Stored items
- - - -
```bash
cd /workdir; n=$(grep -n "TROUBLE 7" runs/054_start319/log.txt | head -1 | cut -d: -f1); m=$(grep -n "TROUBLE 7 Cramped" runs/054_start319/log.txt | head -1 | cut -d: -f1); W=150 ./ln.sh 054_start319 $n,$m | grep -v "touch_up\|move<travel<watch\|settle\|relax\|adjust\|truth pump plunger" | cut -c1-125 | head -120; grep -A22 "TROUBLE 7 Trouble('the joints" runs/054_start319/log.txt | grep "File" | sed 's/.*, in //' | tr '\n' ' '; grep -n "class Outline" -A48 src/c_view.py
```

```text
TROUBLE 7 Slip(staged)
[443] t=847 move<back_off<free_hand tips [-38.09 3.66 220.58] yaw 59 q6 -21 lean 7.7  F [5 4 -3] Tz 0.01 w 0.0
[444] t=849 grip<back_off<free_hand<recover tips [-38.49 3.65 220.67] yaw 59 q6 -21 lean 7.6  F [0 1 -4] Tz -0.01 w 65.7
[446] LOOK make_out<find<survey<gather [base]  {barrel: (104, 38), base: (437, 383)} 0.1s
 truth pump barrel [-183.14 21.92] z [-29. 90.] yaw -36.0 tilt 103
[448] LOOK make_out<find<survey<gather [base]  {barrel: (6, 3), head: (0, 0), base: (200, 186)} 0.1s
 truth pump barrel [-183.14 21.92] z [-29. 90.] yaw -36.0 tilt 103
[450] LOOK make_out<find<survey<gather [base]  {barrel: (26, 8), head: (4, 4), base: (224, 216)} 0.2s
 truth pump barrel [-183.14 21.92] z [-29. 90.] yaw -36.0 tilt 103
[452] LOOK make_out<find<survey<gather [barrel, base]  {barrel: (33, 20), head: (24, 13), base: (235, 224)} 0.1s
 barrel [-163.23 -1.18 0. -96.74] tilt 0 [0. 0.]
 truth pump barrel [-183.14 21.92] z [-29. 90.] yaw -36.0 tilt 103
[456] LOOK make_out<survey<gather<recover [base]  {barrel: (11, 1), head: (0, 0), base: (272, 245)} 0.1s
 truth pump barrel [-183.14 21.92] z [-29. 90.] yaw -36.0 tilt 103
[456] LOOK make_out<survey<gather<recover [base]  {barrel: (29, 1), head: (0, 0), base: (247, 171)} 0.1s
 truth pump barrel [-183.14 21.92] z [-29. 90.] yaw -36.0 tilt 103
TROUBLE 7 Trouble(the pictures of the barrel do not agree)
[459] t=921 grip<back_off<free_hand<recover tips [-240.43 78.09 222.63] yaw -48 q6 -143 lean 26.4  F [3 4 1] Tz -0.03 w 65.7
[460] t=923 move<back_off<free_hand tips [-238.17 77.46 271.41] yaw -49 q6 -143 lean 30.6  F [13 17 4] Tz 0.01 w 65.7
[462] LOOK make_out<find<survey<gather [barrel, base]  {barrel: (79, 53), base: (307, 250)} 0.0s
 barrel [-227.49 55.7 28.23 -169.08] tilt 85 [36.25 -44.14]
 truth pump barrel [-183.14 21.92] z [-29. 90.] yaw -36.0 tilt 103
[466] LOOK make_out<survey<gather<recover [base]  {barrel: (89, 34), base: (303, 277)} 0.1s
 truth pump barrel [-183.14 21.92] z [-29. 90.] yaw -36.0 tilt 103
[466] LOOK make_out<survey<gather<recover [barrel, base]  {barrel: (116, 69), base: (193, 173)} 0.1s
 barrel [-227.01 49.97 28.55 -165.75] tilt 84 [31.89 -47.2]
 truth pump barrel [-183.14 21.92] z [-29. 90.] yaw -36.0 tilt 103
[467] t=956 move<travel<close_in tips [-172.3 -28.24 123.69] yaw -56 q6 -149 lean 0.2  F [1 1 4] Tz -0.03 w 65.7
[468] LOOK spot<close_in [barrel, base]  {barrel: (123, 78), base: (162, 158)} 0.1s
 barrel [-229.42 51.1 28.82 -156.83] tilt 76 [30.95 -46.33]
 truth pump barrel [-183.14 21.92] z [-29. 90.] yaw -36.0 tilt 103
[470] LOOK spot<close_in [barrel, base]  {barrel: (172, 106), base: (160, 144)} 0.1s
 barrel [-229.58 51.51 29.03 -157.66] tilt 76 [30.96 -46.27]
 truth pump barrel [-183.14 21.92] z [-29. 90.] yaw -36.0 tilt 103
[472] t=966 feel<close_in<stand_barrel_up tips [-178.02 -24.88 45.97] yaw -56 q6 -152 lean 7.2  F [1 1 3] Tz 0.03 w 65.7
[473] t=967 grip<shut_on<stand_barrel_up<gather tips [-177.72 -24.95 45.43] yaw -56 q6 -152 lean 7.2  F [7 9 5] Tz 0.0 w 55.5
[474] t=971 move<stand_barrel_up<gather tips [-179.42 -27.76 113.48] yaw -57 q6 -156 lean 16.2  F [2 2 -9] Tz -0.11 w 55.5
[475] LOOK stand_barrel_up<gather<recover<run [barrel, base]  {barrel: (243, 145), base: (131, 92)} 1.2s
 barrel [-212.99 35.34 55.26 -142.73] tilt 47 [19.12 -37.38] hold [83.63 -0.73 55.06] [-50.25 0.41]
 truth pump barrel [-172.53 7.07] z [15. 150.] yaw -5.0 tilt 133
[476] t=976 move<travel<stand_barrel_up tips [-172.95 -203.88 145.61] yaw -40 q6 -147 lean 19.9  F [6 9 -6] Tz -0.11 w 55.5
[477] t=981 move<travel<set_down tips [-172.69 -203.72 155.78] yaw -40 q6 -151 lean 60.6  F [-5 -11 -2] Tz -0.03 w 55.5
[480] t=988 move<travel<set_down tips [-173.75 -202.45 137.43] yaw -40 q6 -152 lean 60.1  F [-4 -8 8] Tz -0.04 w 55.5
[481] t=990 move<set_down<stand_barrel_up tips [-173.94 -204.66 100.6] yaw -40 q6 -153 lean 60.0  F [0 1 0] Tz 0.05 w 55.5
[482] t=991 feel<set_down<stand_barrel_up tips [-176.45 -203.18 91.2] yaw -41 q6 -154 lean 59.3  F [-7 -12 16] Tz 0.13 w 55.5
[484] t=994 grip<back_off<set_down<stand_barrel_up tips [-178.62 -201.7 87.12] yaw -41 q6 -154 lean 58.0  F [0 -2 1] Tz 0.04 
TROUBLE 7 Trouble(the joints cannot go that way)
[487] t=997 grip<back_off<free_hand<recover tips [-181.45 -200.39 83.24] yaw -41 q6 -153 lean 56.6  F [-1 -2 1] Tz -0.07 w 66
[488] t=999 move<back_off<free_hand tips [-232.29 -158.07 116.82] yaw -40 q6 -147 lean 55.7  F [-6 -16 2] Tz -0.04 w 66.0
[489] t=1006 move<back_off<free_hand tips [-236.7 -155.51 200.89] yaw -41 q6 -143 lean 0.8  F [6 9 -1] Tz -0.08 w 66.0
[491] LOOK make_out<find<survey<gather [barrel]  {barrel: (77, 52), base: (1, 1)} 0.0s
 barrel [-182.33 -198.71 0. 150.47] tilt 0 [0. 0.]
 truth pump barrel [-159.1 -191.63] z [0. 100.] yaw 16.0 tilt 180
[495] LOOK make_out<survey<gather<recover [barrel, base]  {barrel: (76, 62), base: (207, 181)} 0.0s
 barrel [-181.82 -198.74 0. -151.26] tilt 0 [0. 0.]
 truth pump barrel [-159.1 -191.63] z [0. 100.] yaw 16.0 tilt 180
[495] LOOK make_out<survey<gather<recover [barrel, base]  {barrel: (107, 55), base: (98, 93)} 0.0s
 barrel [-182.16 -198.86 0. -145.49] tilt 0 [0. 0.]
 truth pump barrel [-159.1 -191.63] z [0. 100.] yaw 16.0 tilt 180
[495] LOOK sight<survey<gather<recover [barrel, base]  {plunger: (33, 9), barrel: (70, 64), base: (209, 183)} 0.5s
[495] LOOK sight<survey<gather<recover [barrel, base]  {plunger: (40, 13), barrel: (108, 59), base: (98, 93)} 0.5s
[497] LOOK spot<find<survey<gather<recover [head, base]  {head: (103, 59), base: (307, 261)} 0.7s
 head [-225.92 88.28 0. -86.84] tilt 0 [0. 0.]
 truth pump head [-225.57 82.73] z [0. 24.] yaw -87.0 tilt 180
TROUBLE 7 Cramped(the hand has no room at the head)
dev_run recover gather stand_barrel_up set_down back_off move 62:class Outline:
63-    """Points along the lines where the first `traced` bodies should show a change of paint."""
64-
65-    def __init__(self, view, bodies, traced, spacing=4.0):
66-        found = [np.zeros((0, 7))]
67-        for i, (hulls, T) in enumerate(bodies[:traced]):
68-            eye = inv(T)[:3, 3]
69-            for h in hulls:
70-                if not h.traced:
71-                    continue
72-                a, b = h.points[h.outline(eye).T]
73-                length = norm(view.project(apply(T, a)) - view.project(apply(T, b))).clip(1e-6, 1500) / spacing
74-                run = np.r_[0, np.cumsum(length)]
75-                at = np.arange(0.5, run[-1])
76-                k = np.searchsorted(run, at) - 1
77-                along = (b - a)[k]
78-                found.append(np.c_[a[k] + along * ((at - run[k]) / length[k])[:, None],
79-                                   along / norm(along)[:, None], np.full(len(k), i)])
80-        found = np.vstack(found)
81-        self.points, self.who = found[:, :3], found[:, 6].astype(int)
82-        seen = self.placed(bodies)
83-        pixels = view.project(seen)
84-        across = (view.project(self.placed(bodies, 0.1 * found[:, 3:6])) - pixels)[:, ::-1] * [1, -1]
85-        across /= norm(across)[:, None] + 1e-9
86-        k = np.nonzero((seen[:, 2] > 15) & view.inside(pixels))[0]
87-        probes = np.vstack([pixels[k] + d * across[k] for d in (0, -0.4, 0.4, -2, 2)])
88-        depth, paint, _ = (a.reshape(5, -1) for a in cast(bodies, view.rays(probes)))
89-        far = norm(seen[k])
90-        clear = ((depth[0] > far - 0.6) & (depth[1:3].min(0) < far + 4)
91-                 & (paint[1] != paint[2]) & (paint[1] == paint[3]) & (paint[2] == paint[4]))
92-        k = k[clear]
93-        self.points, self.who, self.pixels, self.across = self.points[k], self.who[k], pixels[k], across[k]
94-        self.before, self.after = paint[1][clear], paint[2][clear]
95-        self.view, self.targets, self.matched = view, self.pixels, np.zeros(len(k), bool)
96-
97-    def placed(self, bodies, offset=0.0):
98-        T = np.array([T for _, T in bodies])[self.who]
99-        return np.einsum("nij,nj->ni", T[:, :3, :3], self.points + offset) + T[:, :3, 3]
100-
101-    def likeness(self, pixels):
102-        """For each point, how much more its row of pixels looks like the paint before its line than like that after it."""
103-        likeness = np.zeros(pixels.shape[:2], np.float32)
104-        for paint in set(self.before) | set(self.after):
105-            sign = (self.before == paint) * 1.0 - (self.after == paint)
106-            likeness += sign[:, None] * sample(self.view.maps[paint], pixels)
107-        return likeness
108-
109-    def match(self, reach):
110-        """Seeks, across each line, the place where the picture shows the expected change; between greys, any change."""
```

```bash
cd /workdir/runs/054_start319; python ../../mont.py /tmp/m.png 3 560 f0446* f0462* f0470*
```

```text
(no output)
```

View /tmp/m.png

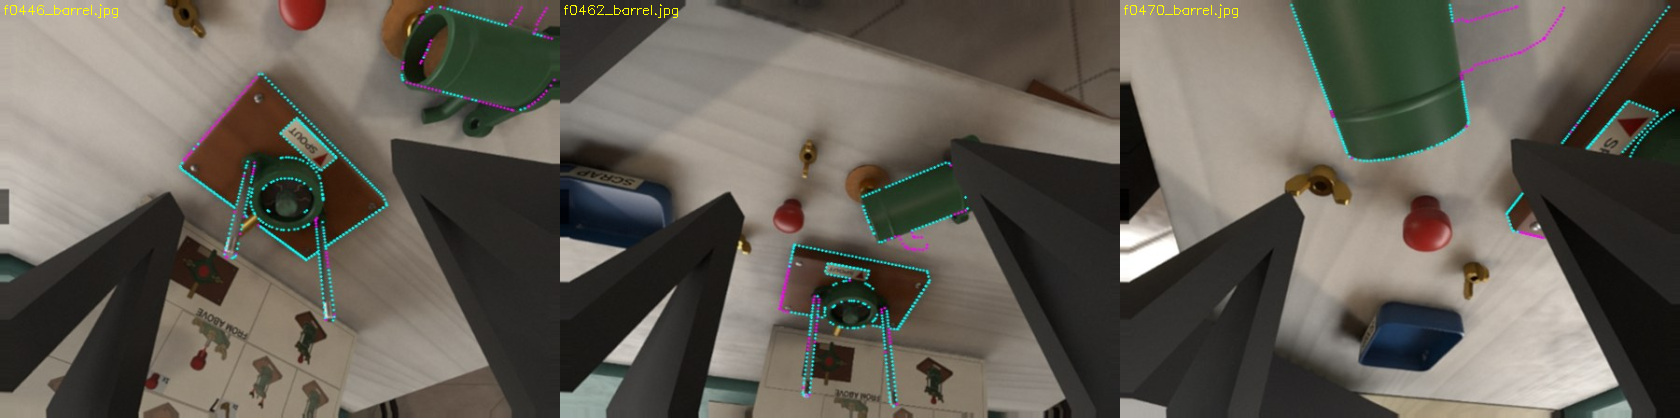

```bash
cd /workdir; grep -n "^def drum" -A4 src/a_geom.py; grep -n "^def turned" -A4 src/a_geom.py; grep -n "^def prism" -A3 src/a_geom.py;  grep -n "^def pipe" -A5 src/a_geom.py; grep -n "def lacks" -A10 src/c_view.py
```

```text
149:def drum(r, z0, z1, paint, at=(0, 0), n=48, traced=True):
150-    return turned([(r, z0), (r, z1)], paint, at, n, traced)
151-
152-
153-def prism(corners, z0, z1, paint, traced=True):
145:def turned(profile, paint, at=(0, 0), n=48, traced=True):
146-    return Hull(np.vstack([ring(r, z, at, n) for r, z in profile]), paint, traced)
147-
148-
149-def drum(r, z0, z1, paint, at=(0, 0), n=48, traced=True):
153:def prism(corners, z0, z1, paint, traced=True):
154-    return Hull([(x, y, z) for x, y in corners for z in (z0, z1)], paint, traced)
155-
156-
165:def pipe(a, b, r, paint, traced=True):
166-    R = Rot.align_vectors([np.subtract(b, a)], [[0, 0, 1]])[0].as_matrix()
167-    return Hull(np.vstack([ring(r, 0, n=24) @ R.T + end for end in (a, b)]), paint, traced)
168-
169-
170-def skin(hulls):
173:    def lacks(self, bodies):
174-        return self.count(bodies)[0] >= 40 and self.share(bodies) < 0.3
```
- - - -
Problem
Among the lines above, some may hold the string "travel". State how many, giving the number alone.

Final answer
5